The following techniques are involved in the ANA fabrication, and they need to be considered carefully: photomask manufacture, photolithography, RIE and DRIE, plasma-enhanced chemical vapor deposition (PECVD) and low-pressure chemical vapor deposition (LPCVD), KOH wet etching, and anodic bonding.

Photomask manufacture. Multiple photomasks are needed for fabrication of both the planar and vertical ANA structures.

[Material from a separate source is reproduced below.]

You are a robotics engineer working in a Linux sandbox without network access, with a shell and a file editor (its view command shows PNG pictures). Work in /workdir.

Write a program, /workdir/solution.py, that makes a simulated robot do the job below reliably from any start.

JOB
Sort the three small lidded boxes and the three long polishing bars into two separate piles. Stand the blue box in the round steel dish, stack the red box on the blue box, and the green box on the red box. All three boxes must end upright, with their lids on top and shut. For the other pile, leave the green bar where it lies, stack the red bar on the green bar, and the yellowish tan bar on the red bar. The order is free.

These photomasks are first in-house designed using computer-aided software, such as AutoCAD (Autodesk, Inc., CA) or L-Edit (Tanner Research, Inc., CA) (Note: the photomask files designed for both the planar and vertical ANA discussed here are available upon request. The mask design is machine-dependent). For proper registration and alignment between different layers of photomask patterning, designs of alignment marks need to be included into the photomasks. These photomasks are fabricated by commercial shops (e.g., Microtronics Inc., PA) using direct electron-beam writing on a sensitized, chrome-coated soda-lime glass or quartz plate. The chrome film is sputtered or evaporated onto the plate, and serves as an opaque layer to block ultraviolet (UV) light exposure. After resist development, the pattern transfer into the chrome is accomplished by wet etching to remove the exposed chrome area (see below for details of photolithography). The minimum feature size on the chrome photomask depends largely on the electron-beam spot size. For the ANA structures fabricated in this Protocol, the photomasks were fabricated with an electron beam spot size of 0.25 μm. The minimum feature size on the photomasks was about 1 μm.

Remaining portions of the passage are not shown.